《匡庐图》立轴,绢本水墨,纵185.8厘米,横106.8厘米,五代荆浩作,台北“故宫博物院”藏
“全景”,是指一幅山水画中的景物之“全”,有山有水,有草有木,有花有鸟,有溪有瀑,有云有路,有四季变化,还有茅屋竹篱、渔樵耕读等,如此山居人家,便是个天人合一的去处。将现实山水中最美的理想元素,集中到一幅画卷里。
自然本身无所谓美丑,是人赋予其审美的意义,“全景山水画”,便是赋予自然的一个文化样式,那是荆浩的理想国,所以,山水画又称为人文山水。这也是中国山水画与西方风景画的不同,而西方风景画则只表达对自然景物的纯粹理解。中国人没有宗教信仰的天堂可去,那就到文化的江山中去。与其在朝廷费尽心机地宫斗,何如到山水中去放歌耕读?只要转个身就可以实现,为何不转身呢?荆浩已经转身了。
艺术家彻底自由了,直接由他的审美体验和自由意志对他下达创作指令,没有任何外在的压力,进行没有任何权力痕迹的完全独立的绘画创作,他创造了“全景山水”和“水墨山水”的话语体系,在中国艺术史上恐怕还是第一位。
荆浩开了个头,一个人的观念转型,带来广谱效应,特立独行的事物反而具有了普适性,本来是他给自己画的一个圈,结果却引来了无数追随的人,有人跟他一样进山去了,去体验“全景山水”。
去不了的更多人,便在家里挂一轴水墨全景山水画,或展开一幅长卷,神游其间,于是有了收藏热,把人文山水带回家。据米芾《画史》载,毕仲钦家有荆浩山水一幅,林虞家有王维雪图四福、董源山水六幅、李成雪卧等。
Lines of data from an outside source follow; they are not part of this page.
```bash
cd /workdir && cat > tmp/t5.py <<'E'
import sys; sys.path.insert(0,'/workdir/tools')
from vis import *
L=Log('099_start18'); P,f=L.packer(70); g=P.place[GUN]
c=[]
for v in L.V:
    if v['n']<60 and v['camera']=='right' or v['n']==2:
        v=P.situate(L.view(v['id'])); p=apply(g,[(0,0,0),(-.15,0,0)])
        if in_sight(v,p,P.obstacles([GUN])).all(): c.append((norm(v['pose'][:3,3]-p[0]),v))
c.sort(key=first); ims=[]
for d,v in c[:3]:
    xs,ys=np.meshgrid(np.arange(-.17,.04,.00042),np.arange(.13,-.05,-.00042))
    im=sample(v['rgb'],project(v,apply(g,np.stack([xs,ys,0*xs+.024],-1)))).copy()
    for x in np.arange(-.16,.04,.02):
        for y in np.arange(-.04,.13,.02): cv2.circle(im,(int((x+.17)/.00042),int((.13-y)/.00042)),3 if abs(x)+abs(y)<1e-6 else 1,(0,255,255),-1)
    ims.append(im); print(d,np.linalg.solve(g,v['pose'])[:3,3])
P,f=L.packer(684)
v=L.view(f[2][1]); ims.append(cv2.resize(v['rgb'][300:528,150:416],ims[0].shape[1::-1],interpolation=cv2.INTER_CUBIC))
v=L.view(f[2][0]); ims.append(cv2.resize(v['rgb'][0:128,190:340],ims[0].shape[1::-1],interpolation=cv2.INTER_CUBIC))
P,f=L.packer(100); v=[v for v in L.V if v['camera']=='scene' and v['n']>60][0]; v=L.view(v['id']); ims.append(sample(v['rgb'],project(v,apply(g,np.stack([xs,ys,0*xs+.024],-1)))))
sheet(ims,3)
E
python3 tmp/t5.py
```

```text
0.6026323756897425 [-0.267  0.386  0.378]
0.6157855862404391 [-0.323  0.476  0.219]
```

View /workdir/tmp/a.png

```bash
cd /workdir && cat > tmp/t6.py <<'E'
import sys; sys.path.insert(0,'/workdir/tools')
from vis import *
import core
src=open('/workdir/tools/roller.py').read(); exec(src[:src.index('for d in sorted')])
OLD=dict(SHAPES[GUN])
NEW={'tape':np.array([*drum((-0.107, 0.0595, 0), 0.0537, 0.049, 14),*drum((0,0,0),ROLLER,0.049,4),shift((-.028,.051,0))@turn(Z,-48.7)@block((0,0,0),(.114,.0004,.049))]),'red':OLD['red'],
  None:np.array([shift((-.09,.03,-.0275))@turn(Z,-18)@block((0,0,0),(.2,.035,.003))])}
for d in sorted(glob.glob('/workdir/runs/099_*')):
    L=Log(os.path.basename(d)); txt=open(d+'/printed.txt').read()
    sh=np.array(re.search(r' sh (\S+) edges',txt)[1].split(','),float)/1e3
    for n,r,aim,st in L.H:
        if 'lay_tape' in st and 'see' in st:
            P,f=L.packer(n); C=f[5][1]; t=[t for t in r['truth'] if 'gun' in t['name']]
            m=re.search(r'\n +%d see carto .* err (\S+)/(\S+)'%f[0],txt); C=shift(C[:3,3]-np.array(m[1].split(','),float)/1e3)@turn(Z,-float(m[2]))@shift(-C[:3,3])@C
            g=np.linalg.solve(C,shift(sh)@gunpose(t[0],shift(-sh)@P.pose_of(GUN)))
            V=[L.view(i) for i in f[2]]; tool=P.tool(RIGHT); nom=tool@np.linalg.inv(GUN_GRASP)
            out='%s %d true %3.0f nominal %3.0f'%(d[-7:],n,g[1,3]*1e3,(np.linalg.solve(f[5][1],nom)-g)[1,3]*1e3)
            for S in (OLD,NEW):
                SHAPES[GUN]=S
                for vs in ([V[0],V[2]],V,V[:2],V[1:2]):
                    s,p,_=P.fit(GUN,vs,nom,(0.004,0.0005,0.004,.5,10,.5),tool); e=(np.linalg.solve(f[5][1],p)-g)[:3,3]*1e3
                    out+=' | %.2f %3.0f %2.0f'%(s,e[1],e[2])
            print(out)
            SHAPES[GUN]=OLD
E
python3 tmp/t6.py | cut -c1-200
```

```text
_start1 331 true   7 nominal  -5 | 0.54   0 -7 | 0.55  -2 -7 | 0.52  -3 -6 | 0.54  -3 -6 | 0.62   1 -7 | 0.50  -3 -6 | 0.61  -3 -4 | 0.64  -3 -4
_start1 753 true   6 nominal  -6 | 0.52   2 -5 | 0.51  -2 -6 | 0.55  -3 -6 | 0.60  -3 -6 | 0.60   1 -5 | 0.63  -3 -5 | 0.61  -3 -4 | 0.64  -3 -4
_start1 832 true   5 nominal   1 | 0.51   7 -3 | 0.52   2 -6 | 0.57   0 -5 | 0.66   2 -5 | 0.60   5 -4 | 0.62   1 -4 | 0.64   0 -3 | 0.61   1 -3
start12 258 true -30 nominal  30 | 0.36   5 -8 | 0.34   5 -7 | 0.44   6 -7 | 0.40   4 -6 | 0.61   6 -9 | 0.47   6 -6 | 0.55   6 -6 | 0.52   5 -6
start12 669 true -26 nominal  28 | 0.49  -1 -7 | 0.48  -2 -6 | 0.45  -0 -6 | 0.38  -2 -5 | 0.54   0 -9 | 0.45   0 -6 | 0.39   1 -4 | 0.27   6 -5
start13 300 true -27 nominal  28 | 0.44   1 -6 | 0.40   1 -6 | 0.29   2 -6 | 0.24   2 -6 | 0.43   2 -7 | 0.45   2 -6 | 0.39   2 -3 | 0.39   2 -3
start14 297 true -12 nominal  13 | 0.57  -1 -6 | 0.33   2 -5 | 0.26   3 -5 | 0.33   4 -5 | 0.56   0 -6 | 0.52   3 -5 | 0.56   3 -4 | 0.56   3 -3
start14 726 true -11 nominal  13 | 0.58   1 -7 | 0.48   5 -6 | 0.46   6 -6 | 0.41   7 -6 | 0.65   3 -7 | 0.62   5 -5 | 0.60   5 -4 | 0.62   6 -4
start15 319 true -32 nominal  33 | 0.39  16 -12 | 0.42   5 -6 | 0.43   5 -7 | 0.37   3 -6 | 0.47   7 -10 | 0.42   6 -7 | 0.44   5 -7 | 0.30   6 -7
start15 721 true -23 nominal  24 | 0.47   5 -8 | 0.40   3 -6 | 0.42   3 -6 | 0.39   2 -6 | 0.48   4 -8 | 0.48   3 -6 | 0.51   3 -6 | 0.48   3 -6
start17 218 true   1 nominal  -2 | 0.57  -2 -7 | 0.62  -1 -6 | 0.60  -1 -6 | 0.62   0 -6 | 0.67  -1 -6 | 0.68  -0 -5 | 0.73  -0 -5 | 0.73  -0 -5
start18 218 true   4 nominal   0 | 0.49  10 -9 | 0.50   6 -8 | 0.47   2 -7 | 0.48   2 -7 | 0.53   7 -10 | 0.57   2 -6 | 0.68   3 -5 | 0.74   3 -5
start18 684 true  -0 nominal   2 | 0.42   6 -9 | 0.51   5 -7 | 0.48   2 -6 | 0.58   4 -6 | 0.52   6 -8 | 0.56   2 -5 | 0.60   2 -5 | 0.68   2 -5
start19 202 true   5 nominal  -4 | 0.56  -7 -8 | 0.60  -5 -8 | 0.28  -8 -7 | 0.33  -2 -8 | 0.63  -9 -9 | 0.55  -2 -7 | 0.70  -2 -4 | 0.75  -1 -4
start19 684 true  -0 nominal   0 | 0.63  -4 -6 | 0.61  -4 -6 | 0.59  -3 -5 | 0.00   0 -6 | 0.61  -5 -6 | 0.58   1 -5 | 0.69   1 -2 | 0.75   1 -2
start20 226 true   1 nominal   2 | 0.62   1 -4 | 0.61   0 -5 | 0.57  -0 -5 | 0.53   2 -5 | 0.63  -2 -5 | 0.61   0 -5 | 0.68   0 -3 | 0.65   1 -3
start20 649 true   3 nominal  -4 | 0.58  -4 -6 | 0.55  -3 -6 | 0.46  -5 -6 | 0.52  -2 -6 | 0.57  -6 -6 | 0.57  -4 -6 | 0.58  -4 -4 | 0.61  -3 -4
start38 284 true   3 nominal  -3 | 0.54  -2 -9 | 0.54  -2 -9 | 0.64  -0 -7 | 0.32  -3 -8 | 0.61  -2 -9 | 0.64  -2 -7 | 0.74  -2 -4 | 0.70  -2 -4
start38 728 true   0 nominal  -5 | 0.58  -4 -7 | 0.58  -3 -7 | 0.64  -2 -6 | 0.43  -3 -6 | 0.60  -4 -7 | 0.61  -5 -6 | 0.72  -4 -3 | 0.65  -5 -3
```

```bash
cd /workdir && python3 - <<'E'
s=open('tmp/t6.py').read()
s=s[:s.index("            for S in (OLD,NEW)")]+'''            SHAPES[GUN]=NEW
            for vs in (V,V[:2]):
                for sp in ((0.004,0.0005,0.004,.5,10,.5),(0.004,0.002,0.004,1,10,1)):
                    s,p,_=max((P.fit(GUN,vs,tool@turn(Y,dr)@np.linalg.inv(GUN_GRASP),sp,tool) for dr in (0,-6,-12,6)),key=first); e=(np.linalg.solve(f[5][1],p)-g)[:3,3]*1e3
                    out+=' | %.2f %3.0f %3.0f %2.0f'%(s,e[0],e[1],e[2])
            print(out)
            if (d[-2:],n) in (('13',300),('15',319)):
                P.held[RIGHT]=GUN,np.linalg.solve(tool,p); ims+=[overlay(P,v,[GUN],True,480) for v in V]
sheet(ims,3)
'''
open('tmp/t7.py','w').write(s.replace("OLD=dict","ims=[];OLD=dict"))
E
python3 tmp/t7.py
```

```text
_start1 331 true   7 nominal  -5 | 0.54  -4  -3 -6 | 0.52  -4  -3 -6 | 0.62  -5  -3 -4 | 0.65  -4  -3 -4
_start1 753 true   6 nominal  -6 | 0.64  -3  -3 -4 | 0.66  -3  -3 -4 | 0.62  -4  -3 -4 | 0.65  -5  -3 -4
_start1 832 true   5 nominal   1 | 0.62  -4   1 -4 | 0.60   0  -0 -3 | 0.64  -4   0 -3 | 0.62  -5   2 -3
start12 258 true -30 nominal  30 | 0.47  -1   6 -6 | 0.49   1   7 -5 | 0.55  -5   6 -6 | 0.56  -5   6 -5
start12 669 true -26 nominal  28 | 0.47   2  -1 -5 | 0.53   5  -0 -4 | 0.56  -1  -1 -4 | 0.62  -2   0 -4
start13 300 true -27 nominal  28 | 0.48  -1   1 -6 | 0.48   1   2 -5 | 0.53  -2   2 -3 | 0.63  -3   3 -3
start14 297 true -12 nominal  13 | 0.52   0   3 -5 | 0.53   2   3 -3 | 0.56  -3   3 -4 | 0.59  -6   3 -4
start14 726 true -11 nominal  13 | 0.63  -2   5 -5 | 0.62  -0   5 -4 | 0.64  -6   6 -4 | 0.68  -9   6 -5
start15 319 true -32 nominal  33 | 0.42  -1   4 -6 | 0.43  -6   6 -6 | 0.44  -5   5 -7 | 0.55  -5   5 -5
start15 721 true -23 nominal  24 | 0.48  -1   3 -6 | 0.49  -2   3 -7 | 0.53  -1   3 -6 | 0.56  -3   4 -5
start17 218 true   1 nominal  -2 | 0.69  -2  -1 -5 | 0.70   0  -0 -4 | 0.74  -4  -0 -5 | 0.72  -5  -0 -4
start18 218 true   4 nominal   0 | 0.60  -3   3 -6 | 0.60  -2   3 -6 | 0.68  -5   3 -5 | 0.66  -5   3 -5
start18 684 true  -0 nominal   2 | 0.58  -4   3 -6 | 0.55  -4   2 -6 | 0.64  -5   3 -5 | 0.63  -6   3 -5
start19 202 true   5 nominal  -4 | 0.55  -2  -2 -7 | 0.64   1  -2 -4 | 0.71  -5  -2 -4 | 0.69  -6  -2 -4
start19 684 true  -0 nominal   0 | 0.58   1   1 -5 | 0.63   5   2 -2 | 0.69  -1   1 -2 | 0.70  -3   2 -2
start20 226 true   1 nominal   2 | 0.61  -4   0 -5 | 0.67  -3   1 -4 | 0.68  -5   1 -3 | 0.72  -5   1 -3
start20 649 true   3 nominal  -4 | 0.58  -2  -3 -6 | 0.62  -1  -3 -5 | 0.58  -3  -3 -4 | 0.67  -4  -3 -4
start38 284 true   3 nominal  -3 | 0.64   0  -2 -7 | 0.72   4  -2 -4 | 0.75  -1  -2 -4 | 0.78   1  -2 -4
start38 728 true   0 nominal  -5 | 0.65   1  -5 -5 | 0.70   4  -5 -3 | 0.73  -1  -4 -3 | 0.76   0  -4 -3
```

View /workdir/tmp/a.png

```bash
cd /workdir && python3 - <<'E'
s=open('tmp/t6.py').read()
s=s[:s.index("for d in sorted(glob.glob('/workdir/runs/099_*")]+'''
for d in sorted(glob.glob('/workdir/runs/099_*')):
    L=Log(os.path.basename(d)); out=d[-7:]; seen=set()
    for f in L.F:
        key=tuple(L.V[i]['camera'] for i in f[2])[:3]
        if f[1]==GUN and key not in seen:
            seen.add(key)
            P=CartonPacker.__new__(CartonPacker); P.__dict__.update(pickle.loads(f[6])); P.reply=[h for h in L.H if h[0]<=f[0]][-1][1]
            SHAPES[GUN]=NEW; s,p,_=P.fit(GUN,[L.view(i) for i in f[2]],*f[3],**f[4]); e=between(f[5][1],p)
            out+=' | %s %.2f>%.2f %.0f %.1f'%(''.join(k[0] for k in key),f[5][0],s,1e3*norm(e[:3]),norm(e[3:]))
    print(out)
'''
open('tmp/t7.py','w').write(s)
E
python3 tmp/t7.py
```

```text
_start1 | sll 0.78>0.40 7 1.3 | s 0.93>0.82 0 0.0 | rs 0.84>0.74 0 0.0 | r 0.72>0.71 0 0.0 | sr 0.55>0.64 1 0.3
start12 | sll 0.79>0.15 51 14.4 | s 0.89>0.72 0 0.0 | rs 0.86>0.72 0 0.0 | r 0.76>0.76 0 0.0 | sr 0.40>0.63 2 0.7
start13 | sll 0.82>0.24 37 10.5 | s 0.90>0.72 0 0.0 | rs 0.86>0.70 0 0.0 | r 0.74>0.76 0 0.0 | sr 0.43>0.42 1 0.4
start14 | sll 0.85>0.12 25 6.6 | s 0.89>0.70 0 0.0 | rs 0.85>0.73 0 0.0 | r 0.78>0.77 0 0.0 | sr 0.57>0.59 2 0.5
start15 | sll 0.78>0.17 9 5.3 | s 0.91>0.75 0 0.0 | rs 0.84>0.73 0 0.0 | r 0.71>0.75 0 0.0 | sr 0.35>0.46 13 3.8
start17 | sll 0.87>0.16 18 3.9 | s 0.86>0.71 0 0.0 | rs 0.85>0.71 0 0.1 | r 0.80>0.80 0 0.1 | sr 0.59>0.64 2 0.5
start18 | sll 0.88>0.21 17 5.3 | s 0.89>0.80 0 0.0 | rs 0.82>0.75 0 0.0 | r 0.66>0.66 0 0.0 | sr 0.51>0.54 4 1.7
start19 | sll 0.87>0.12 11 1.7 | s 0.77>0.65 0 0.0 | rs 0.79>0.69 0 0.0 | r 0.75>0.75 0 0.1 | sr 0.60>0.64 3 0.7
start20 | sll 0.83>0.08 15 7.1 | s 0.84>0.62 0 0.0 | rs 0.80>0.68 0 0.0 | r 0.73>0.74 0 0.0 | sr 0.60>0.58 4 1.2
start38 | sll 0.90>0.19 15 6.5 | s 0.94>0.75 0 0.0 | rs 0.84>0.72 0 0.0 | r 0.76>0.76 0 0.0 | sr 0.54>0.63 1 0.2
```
荆浩的经历潜伏着对抗体制或世俗社会,那么只要走进山水画,潜意识里就会埋伏着某种对抗或怀疑的共鸣,它们才是中国山水画的原教旨和原始基因。
关键是荆浩赢得了话语权,他胜利了。从公元十世纪左右开始,中国画界风向为之一转,绘画语境从传统人物画的宣教意识转向山水画的精神风景。此前的绘画多以圣教人物为绘画主题,山水,不过是大人物的陪衬和背景,如顾恺之、吴道子等人物画,山水画上升为主流,另外,水墨山水是针对从唐朝以来李思训父子的皇家金碧山水的,从此江湖上开始转向了水墨山水,而且很快取代金碧山水以及设色山水,这是士人在绘画领域赢得话语权的初步胜利。只要水墨一色,太奇妙了,水墨无限可分,只要有水,变化无穷,无中生有的老庄审美境界。
荆浩以“全景山水”的绘画艺术样式和“水墨山水”的绘画风格,为中国的山水画立宪,建构的中国山水画的独立精神,是荆浩以其独立人格原创并赢得的话语权,很快得到了时代的拥趸,从而使山水画超越花鸟和人物,成为绘画的主流。
《宣和画谱》收入荆浩的山水画有22幅,《宣和画谱》是宋徽宗主持的国家绘画大典工程,向荆浩的山水画致以崇高的敬礼。李成、范宽、米芾、郭熙等宋四家,从此在探索水墨的表现张力上,生发出无限的艺术想象力和话语权的再造,直到苏、米的墨池里晕开了整个士人山水画的“大写意”风格。
中国山水画,荆浩是开拓者,董源、李成、范宽为荆浩之后引领中国山水画的三驾马车。